Figure 1. Illustration of the opto-electrochemical setup and data acquisition

The optical images are acquired with a USB microscope and processed using a bimodal threshold algorithm. The software is then used to obtain characteristic parameters related to the evolution of on-going processes such as pitting corrosion, and in the case of coatings, delamination and underfilm corrosion-related phenomena. Besides this, the time-evolution and variation of the Open Circuit Potential (OCP) and low frequency impedance were used to monitor electrochemical processes. The setup and approach was validated by monitoring the corrosion behaviour of AA2024 in sodium chloride solutions. In this process it was possible to identify similar phenomena previously reported in time-consuming electrochemical [2] and post-mortem optical inspection [3]. The setup has also been used to evaluate the inhibiting efficiency of promising chromate replacing corrosion inhibitors for AA2024, i.e. Cerium Nitrate, Lithium Carbonate, Sodium diethyldithiocarbamate trihydrate, 2,5-dimercapto-1,3,4-thiadiazolate, 2-mercaptobenzothiazole, and 8-hydroxyquinoline. Furthermore, the setup has been proven as very effective to evaluate newly developed anticorrosive coatings using nanonetworks and algae exoskeleton carriers [4,5]. The hyphenation with in-situ optical analysis resulted in a better understanding of the corrosion inhibition and degradation processes revealing, in some cases, new information that could not be obtained by electrochemistry alone. Although the used data-treatment is currently still time-consuming, further progress on automated user-friendly software should make the live-interpretation of opto-electrochemical results possible for a broader audience outside the scientific community.
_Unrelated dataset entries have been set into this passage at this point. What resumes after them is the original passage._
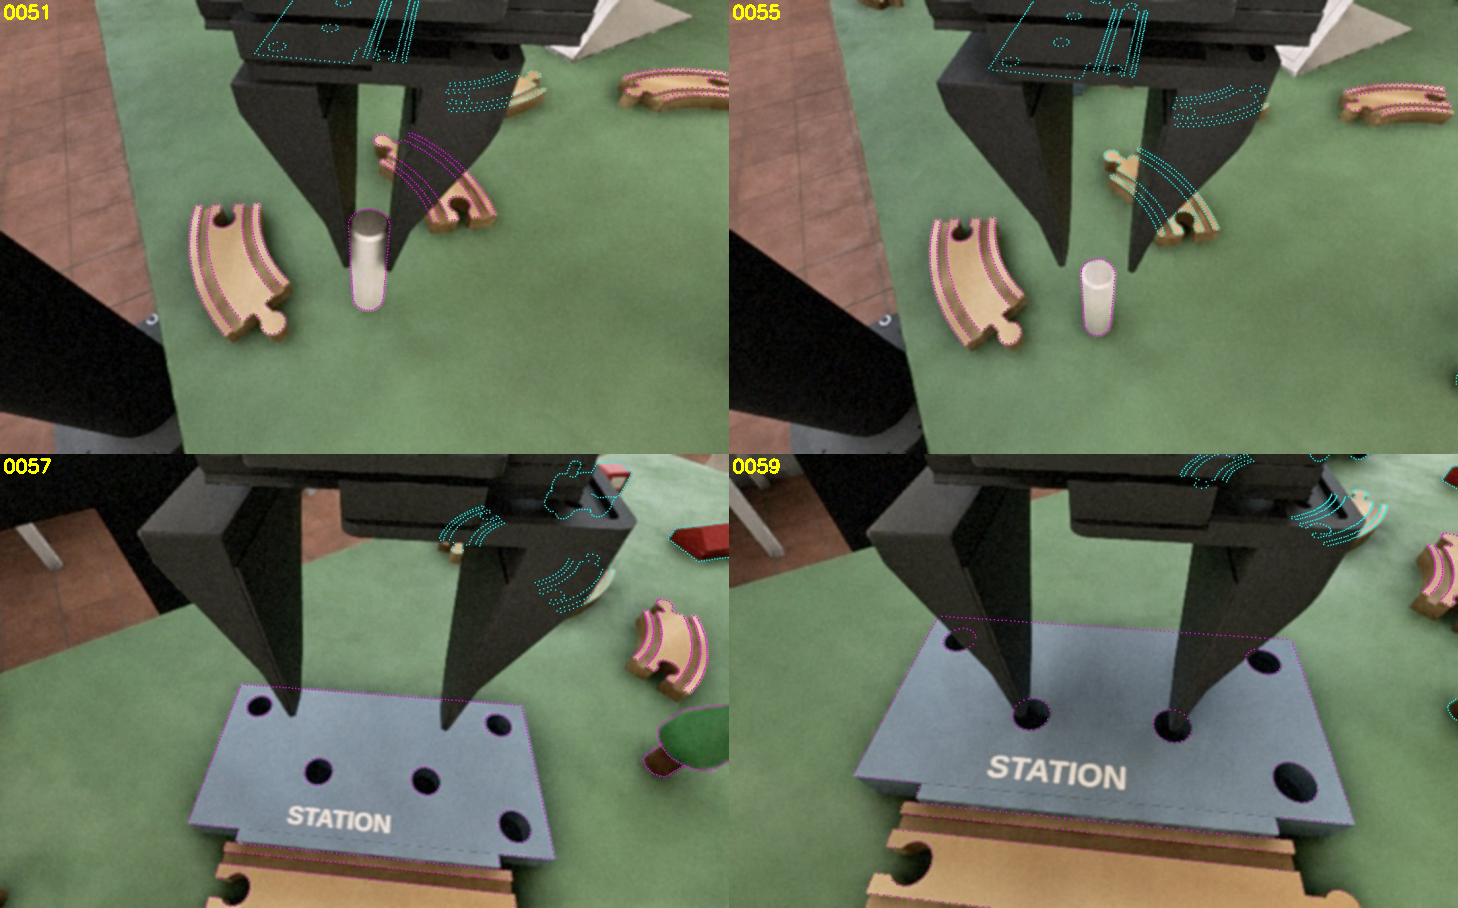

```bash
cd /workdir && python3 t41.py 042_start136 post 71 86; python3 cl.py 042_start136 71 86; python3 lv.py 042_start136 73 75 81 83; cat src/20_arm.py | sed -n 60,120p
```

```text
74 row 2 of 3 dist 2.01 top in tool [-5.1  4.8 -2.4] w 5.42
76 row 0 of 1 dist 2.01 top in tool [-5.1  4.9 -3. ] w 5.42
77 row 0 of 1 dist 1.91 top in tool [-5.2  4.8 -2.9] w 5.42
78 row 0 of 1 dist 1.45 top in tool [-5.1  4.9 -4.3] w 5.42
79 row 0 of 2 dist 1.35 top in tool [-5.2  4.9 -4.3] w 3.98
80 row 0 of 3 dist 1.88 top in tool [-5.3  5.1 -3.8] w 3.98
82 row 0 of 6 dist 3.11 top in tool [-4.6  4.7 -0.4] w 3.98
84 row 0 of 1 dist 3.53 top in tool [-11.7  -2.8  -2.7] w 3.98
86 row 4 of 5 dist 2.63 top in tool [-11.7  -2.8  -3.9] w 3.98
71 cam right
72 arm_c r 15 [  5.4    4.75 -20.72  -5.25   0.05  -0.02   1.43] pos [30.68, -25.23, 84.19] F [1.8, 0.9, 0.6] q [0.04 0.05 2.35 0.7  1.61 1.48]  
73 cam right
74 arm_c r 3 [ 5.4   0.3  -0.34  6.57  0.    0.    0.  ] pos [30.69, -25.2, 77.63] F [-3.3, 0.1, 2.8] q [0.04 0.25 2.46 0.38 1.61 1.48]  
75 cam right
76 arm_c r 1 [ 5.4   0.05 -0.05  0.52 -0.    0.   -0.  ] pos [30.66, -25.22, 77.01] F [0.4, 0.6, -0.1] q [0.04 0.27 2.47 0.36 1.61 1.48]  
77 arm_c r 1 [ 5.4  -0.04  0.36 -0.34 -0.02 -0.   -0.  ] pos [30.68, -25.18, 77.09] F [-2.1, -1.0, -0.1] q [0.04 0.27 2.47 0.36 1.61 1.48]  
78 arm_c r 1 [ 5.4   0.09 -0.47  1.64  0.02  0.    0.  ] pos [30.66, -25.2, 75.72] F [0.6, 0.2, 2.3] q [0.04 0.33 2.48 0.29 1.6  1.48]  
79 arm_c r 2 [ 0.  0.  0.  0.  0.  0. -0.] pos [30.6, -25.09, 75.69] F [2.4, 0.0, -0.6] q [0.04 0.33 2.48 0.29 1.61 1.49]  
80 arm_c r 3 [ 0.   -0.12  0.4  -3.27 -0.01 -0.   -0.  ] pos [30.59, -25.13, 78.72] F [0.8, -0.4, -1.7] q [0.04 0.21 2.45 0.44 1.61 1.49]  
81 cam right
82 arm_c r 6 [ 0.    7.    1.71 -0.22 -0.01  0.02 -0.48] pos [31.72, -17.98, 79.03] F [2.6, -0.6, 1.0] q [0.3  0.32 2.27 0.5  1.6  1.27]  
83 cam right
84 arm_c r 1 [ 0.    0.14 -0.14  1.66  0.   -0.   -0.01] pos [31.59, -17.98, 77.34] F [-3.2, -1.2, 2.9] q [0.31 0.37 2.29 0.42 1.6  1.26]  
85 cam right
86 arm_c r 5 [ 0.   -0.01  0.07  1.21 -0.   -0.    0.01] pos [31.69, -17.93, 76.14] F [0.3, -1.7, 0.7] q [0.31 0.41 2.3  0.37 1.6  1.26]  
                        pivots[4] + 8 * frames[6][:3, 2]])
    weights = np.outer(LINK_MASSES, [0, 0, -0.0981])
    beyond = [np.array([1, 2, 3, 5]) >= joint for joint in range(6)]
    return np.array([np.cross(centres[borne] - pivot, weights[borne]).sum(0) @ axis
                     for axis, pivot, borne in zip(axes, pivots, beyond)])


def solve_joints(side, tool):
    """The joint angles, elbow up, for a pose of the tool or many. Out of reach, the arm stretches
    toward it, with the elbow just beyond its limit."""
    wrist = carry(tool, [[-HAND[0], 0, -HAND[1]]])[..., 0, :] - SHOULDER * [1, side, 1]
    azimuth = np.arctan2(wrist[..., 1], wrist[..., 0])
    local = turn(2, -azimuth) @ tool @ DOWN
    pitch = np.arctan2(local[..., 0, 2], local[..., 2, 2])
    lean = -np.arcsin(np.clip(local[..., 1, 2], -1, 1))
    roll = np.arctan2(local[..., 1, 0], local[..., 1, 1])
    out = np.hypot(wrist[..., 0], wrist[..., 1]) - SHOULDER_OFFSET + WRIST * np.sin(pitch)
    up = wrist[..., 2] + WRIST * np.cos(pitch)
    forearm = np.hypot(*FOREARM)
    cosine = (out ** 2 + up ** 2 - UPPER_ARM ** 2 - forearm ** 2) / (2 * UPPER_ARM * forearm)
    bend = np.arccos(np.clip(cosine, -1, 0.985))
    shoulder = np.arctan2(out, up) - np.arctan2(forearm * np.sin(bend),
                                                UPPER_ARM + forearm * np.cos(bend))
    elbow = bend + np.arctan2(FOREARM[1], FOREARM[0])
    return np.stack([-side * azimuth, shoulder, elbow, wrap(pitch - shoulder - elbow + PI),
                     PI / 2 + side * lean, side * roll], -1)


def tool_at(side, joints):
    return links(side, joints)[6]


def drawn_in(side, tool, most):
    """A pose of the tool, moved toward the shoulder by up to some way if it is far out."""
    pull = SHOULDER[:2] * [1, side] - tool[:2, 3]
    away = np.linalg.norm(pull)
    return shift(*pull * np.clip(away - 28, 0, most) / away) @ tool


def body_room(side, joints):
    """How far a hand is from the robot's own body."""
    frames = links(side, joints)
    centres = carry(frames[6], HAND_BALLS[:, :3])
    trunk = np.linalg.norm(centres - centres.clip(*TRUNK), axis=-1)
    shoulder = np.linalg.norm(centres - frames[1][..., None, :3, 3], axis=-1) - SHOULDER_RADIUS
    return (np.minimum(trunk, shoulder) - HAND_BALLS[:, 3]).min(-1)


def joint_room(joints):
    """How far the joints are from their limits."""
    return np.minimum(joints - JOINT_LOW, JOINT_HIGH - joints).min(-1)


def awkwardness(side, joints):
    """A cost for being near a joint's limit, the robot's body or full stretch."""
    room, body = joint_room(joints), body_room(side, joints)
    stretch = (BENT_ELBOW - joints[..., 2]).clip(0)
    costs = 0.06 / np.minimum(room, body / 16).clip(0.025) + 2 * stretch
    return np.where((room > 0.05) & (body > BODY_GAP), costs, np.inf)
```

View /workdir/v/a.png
[1] W. Tait, K. Handrich, S. Tait, J. Martin, in:, J. Scully, D. Silverman, M. Kendig (Eds.), Electrochem. Impedance Anal. Interpret., ASTM International, West Conshohocken (1993) 428–437.
[2] M.L. Zheludkevich, R. Serra, M.F. Montemor, K.A. Yasakau, I.M.M. Salvado, M.G.S. Ferreira, Electrochim. Acta 51 (2005) 208–217.
[3] A. Boag, A.E. Hughes, A.M. Glenn, T.H. Muster, D. McCulloch, Corros. Sci. 53 (2011) 17–26.
[4] P.J. Denissen, S.J. Garcia, Cerium-loaded algae exoskeletons for active corrosion protection of coated AA2024-T3, Corrosion Science, 128 (2017) 164-175.
[5] C.D. Dieleman, P.J. Denissen, S.J. Garcia, Inhibiting Nano-networks for Long-term Active Corrosion Protection of Damaged Coated Metals, to be submitted.